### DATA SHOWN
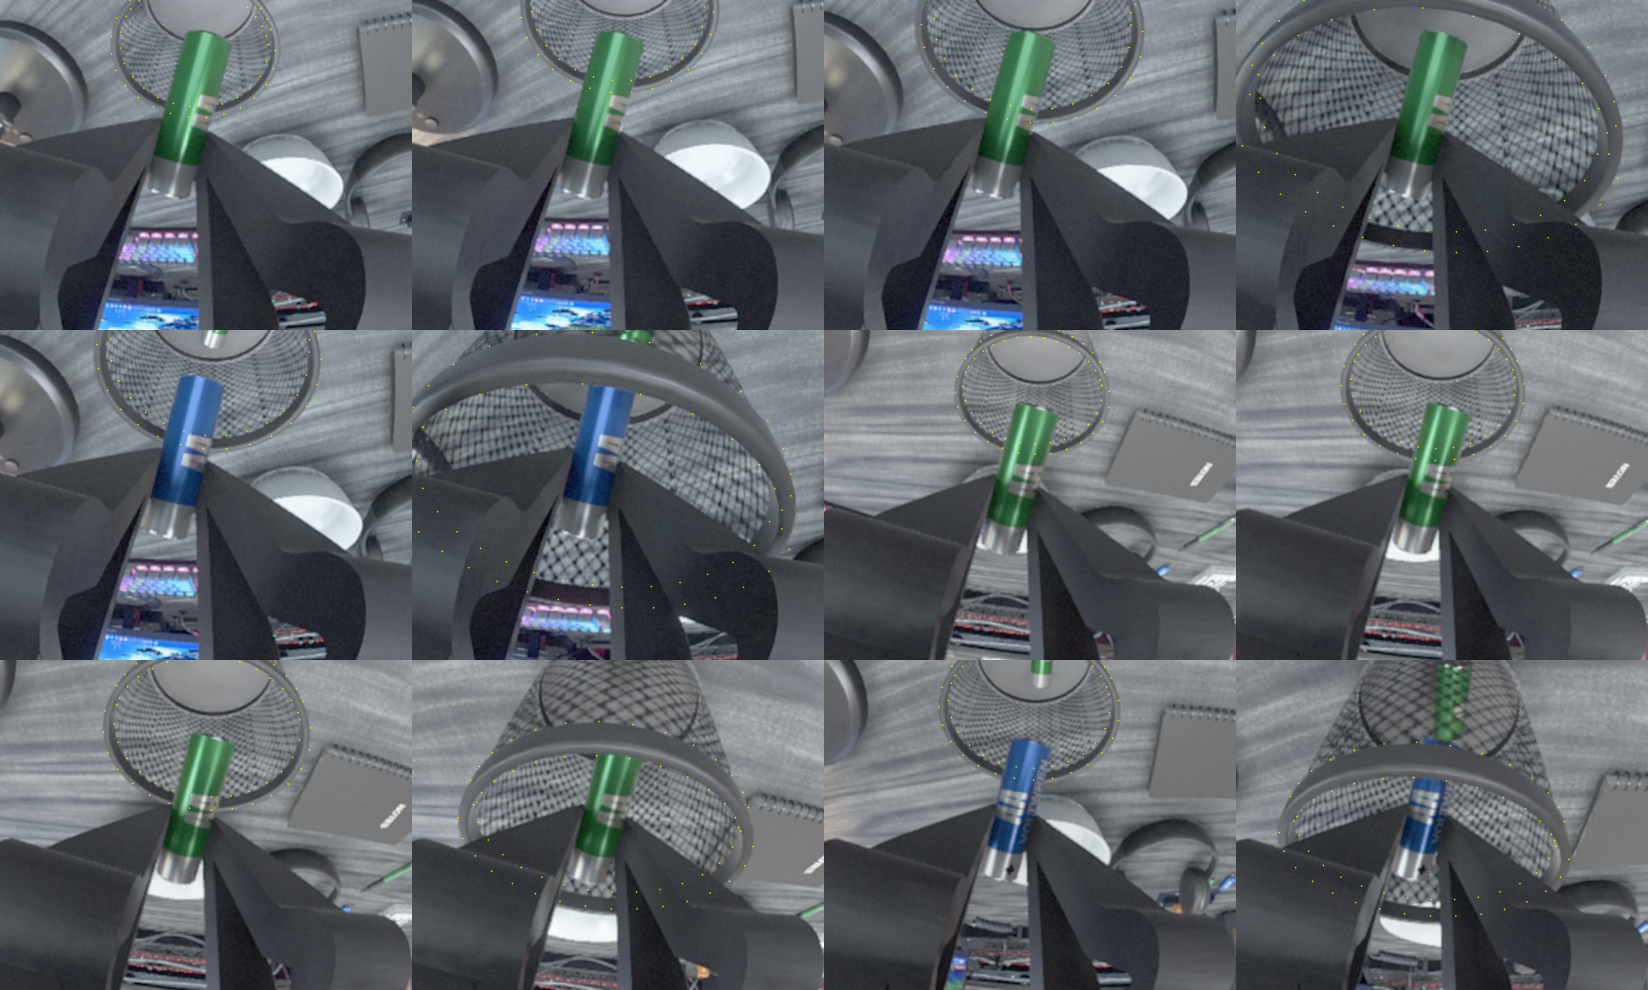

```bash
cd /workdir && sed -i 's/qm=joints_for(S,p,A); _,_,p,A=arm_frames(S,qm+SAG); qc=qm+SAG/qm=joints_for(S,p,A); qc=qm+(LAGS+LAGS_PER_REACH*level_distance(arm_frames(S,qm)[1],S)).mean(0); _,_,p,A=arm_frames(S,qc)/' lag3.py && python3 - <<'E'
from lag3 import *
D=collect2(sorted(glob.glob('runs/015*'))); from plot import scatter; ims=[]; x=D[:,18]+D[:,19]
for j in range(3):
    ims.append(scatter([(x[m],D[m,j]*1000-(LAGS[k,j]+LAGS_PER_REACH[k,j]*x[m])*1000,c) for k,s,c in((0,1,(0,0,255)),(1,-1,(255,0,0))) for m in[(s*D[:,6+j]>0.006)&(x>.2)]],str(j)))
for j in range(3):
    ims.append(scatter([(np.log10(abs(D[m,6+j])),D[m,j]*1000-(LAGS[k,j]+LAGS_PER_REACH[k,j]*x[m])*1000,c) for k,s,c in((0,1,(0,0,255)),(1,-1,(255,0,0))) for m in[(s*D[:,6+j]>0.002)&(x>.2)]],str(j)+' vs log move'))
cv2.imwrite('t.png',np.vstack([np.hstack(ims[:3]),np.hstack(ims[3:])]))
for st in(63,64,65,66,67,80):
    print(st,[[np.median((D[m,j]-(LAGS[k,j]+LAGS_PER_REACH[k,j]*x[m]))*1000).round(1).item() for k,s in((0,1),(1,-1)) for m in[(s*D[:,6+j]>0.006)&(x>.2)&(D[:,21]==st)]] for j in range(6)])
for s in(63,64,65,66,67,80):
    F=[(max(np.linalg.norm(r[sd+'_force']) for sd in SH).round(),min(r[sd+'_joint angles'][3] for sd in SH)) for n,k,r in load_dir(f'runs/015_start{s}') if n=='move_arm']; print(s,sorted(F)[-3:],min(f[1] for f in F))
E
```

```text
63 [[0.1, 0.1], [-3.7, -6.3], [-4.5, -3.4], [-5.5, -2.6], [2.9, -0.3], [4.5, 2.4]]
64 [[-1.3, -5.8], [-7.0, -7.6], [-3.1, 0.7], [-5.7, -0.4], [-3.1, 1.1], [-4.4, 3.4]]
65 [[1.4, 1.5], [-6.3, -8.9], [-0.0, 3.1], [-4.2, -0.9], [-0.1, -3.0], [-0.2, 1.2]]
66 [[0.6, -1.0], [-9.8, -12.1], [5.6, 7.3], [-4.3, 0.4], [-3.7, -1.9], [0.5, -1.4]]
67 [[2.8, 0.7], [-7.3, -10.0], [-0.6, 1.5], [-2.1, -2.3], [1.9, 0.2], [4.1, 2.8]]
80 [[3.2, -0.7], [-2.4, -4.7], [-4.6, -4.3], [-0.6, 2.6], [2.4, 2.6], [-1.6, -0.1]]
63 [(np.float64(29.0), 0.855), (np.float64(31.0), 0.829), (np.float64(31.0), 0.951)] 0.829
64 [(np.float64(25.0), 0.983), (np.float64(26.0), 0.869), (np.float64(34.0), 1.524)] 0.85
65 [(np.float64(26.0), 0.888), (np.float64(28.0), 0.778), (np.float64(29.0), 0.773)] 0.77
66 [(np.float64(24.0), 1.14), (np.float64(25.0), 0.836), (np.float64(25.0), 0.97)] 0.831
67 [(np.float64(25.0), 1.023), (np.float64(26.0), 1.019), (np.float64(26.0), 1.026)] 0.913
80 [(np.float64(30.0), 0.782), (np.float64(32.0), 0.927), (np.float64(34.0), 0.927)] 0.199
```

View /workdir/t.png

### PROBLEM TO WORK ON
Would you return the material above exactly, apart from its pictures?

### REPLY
```bash
cd /workdir && sed -i 's/qm=joints_for(S,p,A); _,_,p,A=arm_frames(S,qm+SAG); qc=qm+SAG/qm=joints_for(S,p,A); qc=qm+(LAGS+LAGS_PER_REACH*level_distance(arm_frames(S,qm)[1],S)).mean(0); _,_,p,A=arm_frames(S,qc)/' lag3.py && python3 - <<'E'
from lag3 import *
D=collect2(sorted(glob.glob('runs/015*'))); from plot import scatter; ims=[]; x=D[:,18]+D[:,19]
for j in range(3):
    ims.append(scatter([(x[m],D[m,j]*1000-(LAGS[k,j]+LAGS_PER_REACH[k,j]*x[m])*1000,c) for k,s,c in((0,1,(0,0,255)),(1,-1,(255,0,0))) for m in[(s*D[:,6+j]>0.006)&(x>.2)]],str(j)))
for j in range(3):
    ims.append(scatter([(np.log10(abs(D[m,6+j])),D[m,j]*1000-(LAGS[k,j]+LAGS_PER_REACH[k,j]*x[m])*1000,c) for k,s,c in((0,1,(0,0,255)),(1,-1,(255,0,0))) for m in[(s*D[:,6+j]>0.002)&(x>.2)]],str(j)+' vs log move'))
cv2.imwrite('t.png',np.vstack([np.hstack(ims[:3]),np.hstack(ims[3:])]))
for st in(63,64,65,66,67,80):
    print(st,[[np.median((D[m,j]-(LAGS[k,j]+LAGS_PER_REACH[k,j]*x[m]))*1000).round(1).item() for k,s in((0,1),(1,-1)) for m in[(s*D[:,6+j]>0.006)&(x>.2)&(D[:,21]==st)]] for j in range(6)])
for s in(63,64,65,66,67,80):
    F=[(max(np.linalg.norm(r[sd+'_force']) for sd in SH).round(),min(r[sd+'_joint angles'][3] for sd in SH)) for n,k,r in load_dir(f'runs/015_start{s}') if n=='move_arm']; print(s,sorted(F)[-3:],min(f[1] for f in F))
E
```

```text
63 [[0.1, 0.1], [-3.7, -6.3], [-4.5, -3.4], [-5.5, -2.6], [2.9, -0.3], [4.5, 2.4]]
64 [[-1.3, -5.8], [-7.0, -7.6], [-3.1, 0.7], [-5.7, -0.4], [-3.1, 1.1], [-4.4, 3.4]]
65 [[1.4, 1.5], [-6.3, -8.9], [-0.0, 3.1], [-4.2, -0.9], [-0.1, -3.0], [-0.2, 1.2]]
66 [[0.6, -1.0], [-9.8, -12.1], [5.6, 7.3], [-4.3, 0.4], [-3.7, -1.9], [0.5, -1.4]]
67 [[2.8, 0.7], [-7.3, -10.0], [-0.6, 1.5], [-2.1, -2.3], [1.9, 0.2], [4.1, 2.8]]
80 [[3.2, -0.7], [-2.4, -4.7], [-4.6, -4.3], [-0.6, 2.6], [2.4, 2.6], [-1.6, -0.1]]
63 [(np.float64(29.0), 0.855), (np.float64(31.0), 0.829), (np.float64(31.0), 0.951)] 0.829
64 [(np.float64(25.0), 0.983), (np.float64(26.0), 0.869), (np.float64(34.0), 1.524)] 0.85
65 [(np.float64(26.0), 0.888), (np.float64(28.0), 0.778), (np.float64(29.0), 0.773)] 0.77
66 [(np.float64(24.0), 1.14), (np.float64(25.0), 0.836), (np.float64(25.0), 0.97)] 0.831
67 [(np.float64(25.0), 1.023), (np.float64(26.0), 1.019), (np.float64(26.0), 1.026)] 0.913
80 [(np.float64(30.0), 0.782), (np.float64(32.0), 0.927), (np.float64(34.0), 0.927)] 0.199
```

View /workdir/t.png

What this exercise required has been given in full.